The desire among working class footballers for pack s-x is, I’d venture, partly a product of this. The media’s constant emphasis on sex is selling working class men a product most cannot hope to buy — the Photoshopped model in the magazine, the cheerleader at the footy, the blonde in the beer ad. The result is not so much a Madonna/whore complex as a myth of suburban goddesses — Jennifer Hawkins, ex-Newcastle cheerleader, a prime example. Goddesses who as ordinary people, the media never lets on, have feet, or perhaps br-asts, of clay.

Pack s-x is working class males’ one-fingered salute to the s-xual myths the media has immersed them in since childhood. It is not a question of mere attainability — you don’t even have to be a high-profile player to have as many young women as you want — regular first grade will do.

But pack s-x drags the fantasy of attachment-free sex with readily-available young women into a different domain, one where men are completely in control, where the codes of behaviour are based not on a relationship of equals but on male bonds and hierarchies, where the threat of intimacy is crushed under the weight of pack behaviour.

Moreover, it undermines the relentless message of sexual inadequacy, that others are more sexually successful than you, by equalising all participants. And most of all, pack sex short-circuits the potential for sex to lead to relationships and domesticity — things directly contrary to a team ethos — by stripping it of intimacy, of the potential for emotional and spiritual as well as physical union. Sex is no longer about two individuals, ordinary people with good and bad points, negotiating physical and emotional needs, but about the fellas, the boys, the appeal of the pack, where individuality is sublimated to the group in a reflex hard-wired into the human brain from days long before someone we started organising people to run around fields chasing leather.

The fact that it is now being criticised as inconsistent with social norms will only strengthen its appeal. Nothing strengthens group bonds better than an us-and-them narrative.

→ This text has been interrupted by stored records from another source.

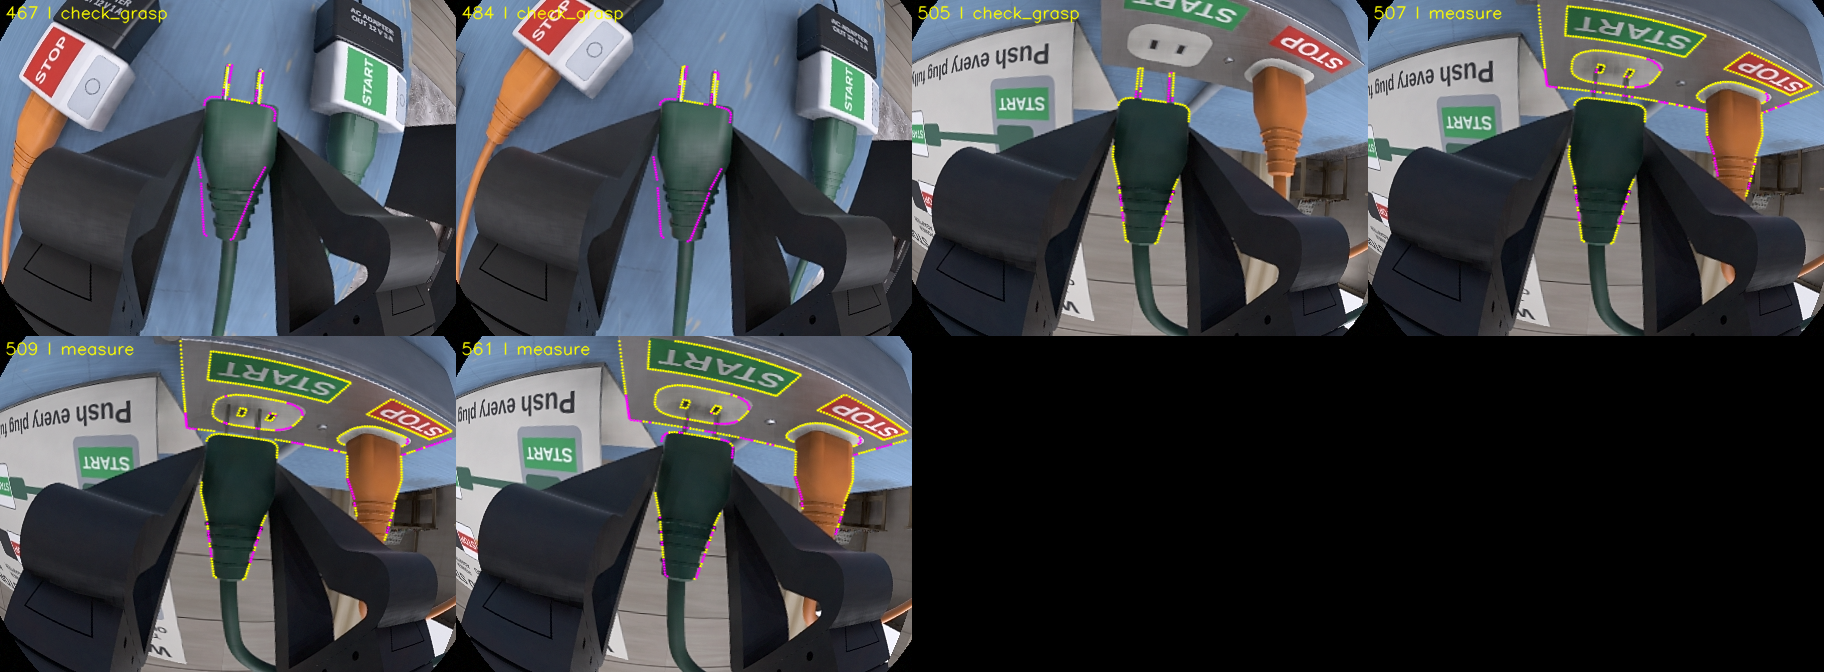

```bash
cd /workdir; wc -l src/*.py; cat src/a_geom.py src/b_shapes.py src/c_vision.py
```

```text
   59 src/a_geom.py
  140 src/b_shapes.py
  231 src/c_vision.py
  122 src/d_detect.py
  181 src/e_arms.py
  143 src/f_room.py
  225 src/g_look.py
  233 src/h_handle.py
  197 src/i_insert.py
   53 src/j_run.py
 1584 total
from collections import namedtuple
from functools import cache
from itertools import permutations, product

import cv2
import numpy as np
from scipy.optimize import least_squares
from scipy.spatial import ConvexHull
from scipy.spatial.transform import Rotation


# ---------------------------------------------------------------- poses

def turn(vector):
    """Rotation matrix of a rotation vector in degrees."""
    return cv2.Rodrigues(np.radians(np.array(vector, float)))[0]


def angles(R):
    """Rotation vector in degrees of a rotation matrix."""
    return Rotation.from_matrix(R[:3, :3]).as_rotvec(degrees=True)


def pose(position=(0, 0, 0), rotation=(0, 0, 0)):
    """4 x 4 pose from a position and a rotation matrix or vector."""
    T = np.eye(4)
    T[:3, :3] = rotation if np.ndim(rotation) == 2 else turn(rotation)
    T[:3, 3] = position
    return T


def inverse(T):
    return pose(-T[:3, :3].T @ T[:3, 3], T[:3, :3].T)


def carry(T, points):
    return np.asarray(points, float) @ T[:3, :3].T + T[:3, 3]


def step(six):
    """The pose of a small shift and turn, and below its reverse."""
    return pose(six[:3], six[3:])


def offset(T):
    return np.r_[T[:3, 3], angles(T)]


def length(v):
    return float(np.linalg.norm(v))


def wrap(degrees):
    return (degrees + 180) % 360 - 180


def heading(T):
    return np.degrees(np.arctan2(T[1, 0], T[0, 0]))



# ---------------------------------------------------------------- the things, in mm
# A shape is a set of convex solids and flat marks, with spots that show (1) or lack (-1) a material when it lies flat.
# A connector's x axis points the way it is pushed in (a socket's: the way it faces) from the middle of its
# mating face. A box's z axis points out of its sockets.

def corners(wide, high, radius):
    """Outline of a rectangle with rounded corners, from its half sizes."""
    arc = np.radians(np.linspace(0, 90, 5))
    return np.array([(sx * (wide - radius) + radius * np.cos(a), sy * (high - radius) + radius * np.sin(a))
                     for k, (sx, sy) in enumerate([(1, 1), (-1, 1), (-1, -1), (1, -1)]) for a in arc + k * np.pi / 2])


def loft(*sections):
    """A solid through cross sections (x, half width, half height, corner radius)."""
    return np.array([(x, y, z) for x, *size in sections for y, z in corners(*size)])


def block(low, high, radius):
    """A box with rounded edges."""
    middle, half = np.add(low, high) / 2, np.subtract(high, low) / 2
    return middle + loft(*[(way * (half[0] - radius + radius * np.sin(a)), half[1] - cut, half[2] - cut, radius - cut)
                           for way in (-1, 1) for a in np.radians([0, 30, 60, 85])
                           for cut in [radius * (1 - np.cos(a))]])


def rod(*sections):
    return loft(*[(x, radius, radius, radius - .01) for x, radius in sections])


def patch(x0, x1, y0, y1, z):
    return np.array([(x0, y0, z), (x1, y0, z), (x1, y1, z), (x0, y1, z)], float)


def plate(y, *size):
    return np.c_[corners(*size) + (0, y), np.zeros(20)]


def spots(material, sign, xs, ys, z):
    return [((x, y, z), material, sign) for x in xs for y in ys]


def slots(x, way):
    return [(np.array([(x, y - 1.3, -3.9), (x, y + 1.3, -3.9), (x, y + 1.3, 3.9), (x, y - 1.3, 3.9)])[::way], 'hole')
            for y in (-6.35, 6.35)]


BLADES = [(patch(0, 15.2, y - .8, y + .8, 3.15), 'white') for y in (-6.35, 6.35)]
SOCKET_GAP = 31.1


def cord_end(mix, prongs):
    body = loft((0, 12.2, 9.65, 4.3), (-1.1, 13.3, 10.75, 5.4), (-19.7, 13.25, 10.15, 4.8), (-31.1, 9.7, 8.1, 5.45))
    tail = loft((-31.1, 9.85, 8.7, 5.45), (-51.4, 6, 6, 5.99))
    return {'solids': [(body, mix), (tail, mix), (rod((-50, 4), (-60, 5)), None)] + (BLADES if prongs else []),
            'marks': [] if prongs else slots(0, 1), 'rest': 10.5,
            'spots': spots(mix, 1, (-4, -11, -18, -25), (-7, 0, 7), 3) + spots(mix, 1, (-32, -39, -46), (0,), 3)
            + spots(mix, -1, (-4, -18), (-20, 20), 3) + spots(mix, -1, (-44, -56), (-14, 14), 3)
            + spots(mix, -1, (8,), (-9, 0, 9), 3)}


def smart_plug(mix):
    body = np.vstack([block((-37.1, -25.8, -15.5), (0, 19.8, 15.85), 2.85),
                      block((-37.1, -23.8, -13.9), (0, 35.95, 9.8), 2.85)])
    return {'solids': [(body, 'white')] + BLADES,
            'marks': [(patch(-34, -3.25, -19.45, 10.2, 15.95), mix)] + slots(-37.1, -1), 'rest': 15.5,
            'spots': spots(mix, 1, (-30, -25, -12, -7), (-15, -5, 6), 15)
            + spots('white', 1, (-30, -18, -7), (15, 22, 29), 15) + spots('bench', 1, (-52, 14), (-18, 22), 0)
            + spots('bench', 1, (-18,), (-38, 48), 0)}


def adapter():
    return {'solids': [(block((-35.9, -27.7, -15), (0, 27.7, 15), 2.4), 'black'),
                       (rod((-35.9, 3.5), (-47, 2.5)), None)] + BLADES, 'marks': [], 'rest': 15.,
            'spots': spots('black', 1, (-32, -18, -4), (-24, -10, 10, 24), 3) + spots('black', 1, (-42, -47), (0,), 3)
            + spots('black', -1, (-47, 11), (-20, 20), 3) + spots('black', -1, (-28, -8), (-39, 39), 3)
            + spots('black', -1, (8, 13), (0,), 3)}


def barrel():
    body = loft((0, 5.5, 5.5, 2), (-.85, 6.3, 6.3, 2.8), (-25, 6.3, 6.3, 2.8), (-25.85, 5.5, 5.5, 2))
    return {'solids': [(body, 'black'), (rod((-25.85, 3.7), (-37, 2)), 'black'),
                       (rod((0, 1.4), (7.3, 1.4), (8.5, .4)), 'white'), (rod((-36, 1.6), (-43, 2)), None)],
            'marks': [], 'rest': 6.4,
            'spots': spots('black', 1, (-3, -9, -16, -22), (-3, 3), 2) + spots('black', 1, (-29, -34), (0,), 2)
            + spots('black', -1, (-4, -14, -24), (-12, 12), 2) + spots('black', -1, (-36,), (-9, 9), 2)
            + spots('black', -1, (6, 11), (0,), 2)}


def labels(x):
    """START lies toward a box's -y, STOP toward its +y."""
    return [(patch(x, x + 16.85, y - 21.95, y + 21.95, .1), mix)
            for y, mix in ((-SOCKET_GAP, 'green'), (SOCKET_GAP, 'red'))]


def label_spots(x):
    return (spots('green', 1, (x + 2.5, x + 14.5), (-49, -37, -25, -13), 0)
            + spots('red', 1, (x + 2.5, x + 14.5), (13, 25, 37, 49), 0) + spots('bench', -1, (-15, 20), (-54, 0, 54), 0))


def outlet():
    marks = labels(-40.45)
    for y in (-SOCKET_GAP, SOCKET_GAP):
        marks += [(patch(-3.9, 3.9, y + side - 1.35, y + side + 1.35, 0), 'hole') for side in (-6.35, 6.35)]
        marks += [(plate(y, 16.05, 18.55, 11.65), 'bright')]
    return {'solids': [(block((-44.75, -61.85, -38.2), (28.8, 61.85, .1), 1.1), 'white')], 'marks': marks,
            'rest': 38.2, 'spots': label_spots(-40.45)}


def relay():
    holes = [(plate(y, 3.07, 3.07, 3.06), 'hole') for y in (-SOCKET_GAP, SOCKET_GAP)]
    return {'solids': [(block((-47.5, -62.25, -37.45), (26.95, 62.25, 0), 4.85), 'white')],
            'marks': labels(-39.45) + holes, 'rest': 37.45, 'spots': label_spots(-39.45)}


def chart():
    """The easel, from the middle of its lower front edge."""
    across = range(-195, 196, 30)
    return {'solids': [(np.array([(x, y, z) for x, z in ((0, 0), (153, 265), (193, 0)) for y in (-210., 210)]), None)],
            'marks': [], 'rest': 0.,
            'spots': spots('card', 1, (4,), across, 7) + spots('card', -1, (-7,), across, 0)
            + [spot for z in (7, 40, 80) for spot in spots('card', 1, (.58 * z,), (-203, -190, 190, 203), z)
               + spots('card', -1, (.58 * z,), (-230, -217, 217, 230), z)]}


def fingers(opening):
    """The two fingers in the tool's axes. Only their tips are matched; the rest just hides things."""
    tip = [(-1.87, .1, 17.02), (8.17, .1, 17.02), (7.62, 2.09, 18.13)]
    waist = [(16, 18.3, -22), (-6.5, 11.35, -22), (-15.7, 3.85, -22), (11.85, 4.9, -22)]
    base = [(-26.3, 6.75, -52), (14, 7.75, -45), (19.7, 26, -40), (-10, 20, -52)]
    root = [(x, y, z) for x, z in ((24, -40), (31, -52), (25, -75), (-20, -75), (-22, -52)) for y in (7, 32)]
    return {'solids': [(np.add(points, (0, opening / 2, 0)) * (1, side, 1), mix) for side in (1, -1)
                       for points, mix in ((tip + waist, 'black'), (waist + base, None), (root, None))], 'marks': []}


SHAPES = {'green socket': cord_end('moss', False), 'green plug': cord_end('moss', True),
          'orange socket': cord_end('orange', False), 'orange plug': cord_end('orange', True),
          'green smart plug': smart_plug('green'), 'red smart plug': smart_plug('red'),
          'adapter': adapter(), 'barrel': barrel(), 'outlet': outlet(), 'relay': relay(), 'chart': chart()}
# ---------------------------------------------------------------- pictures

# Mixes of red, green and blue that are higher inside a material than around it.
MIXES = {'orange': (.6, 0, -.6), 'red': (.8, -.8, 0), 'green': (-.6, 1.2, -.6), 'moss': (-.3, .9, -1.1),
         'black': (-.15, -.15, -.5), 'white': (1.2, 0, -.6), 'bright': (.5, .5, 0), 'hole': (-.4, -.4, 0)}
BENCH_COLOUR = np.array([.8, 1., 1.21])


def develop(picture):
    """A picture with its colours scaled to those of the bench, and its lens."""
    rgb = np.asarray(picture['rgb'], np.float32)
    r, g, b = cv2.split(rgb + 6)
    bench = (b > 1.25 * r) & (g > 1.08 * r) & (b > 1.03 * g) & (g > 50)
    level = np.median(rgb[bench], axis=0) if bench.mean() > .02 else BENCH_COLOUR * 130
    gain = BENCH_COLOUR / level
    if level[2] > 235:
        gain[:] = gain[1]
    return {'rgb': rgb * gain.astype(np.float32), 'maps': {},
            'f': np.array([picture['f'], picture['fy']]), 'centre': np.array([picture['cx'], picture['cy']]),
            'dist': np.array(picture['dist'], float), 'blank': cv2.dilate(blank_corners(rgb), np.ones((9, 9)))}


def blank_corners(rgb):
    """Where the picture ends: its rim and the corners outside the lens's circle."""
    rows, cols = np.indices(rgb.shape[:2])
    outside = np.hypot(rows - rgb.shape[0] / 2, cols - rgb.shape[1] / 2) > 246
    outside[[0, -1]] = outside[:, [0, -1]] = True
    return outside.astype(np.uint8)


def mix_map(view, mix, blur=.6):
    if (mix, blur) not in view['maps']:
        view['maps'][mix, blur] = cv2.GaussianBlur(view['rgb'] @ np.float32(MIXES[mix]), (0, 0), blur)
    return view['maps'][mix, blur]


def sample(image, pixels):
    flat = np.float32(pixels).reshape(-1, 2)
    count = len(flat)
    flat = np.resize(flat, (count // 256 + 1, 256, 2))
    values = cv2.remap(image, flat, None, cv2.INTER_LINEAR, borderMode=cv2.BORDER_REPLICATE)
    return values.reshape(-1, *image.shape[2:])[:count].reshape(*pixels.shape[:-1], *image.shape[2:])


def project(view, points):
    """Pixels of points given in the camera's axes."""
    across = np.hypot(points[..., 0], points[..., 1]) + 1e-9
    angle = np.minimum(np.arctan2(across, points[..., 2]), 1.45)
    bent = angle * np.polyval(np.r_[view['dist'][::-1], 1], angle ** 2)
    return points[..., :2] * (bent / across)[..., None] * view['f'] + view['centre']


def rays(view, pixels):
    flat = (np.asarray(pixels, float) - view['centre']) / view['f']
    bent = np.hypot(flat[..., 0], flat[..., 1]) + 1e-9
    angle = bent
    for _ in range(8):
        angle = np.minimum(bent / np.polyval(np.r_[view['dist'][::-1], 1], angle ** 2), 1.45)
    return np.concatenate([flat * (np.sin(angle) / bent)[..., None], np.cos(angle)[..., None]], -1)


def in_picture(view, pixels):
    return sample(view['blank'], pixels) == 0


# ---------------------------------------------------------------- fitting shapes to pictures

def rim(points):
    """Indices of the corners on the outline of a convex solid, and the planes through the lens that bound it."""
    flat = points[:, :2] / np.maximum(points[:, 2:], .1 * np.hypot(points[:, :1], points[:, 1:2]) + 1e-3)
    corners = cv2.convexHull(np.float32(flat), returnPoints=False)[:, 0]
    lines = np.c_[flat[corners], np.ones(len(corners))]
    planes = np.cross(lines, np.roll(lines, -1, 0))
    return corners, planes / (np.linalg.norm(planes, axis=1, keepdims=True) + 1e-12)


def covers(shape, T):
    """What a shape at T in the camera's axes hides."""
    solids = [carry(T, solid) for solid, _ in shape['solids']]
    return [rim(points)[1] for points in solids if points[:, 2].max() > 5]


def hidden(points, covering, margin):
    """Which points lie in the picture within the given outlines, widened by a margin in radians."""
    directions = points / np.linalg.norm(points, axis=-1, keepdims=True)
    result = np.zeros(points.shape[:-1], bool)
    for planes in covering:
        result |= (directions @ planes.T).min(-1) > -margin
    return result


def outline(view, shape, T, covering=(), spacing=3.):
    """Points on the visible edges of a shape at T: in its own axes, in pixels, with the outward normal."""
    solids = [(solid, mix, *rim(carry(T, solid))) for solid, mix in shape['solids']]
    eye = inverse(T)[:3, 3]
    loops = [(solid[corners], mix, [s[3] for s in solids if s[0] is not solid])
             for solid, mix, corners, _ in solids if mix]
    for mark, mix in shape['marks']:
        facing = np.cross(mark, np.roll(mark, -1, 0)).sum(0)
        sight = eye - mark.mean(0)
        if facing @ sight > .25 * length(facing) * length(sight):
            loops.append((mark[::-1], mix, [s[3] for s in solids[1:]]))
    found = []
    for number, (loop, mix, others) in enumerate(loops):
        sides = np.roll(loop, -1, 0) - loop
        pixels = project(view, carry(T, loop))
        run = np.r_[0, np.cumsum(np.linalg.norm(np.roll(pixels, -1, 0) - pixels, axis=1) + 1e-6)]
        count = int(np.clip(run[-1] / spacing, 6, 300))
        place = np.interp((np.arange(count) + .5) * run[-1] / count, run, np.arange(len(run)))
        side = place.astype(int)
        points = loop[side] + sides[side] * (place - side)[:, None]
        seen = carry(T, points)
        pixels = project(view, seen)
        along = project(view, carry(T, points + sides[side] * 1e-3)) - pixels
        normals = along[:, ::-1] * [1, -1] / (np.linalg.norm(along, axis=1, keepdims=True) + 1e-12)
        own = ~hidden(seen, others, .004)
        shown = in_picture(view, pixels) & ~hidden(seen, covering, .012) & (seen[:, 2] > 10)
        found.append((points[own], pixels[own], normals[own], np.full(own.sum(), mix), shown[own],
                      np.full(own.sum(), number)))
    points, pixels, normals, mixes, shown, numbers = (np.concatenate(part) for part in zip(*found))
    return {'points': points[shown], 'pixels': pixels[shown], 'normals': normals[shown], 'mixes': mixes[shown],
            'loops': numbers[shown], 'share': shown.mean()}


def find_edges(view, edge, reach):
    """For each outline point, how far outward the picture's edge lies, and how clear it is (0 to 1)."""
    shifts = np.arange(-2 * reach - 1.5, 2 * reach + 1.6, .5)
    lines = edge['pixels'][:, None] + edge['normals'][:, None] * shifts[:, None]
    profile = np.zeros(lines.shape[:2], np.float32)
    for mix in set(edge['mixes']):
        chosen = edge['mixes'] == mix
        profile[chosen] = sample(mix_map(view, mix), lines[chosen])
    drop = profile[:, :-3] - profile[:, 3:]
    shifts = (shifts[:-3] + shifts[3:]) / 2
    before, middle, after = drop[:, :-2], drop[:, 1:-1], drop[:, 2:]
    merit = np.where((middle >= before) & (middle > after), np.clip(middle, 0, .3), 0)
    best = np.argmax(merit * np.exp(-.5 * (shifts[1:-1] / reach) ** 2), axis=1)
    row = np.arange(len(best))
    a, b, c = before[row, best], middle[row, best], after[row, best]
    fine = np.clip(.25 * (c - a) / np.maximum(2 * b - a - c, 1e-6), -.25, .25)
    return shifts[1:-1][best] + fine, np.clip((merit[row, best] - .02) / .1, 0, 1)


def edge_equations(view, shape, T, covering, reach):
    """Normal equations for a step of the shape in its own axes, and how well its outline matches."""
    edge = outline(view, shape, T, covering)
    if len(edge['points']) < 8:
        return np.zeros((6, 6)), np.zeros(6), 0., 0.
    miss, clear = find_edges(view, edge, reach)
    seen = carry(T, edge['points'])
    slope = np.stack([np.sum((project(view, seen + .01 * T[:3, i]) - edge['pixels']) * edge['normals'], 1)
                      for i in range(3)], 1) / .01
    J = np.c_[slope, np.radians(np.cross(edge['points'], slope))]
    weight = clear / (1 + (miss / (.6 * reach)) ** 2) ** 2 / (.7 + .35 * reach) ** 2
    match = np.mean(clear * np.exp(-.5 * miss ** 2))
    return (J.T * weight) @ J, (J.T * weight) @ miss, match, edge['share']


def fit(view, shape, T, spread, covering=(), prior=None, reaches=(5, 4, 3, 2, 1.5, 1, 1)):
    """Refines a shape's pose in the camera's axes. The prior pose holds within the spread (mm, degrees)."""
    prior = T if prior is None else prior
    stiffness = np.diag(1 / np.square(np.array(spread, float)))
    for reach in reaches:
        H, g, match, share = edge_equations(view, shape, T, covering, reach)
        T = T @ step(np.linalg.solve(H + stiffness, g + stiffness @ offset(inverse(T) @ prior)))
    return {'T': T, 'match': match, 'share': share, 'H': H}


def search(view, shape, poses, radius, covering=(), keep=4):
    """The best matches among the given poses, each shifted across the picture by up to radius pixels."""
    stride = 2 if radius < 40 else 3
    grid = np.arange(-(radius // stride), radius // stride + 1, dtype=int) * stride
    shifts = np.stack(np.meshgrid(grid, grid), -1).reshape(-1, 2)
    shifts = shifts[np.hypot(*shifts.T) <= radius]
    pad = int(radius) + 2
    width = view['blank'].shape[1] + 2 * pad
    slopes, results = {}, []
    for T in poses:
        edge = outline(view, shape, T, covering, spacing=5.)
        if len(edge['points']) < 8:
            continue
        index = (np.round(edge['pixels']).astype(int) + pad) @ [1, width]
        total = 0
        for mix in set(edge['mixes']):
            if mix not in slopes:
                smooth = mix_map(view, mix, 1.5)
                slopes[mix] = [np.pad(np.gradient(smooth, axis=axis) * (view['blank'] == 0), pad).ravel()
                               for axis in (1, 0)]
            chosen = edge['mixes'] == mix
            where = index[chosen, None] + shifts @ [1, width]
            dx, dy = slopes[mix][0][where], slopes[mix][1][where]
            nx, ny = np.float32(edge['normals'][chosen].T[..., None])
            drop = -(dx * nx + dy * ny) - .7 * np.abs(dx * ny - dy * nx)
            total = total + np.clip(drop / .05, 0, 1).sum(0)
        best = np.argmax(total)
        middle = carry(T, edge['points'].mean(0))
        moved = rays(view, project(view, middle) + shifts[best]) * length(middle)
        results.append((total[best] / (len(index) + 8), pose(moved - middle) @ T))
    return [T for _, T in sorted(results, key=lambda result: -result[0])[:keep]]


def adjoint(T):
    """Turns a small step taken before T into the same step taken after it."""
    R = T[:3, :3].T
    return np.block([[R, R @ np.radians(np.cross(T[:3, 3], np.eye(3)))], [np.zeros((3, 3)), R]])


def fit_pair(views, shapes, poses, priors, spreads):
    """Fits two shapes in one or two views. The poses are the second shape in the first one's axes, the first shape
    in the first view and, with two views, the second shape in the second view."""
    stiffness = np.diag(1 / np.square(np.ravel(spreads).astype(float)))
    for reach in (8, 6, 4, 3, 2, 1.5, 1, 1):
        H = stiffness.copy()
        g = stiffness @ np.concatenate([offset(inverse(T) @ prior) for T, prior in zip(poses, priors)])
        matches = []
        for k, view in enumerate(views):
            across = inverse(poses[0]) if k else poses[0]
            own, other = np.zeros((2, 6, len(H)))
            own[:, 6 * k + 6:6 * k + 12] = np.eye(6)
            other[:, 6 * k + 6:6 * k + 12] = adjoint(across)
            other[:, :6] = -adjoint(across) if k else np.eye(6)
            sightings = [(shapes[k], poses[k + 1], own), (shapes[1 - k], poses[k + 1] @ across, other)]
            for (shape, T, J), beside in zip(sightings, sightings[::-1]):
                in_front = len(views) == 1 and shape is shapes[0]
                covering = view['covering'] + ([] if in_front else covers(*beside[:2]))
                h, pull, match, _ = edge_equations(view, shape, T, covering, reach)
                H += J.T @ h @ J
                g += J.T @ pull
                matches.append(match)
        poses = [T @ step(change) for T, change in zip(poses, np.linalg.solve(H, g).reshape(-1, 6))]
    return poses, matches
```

The media of course like — more correctly need — to have it both ways. The feeding frenzy of the last week can’t go on for media dependent on rugby league — primarily the Nine Network, where the league rights are one of the few decent assets on the books of the debt-laden foreign funds who own the network, and the Telegraph.

Already there’s talk of Matthew Johns’s rehabilitation, his transformation into a sort of “Just Say No” Ambassador for non-multiple partner s-x, and a “hate the sin, love the sinner” insistence on how league will survive and prosper despite the turmoil of the last week. There’s an emerging eagerness to move on, lessons learned, resolve to do better from here on etc etc in the same way every other scandal has been overcome.

Nine did its bit, too, countering Tracy Grimshaw’s aggressive probing of Johns (who’d have thought the year’s most incisive interview would be on ACA?) with “revelations” that the young woman in the New Zealand incident was bragging about it afterwards, similar to the irrelevant “scoop” from Danny Weidler that the father of the woman allegedly assaulted by Manly’s Brett Stewart had been convicted of fraud. Between Phil Gould’s tears and the speculation over which of Johns’s teammates were involved, the saga is a gift that keeps on giving to Nine. The media never lose.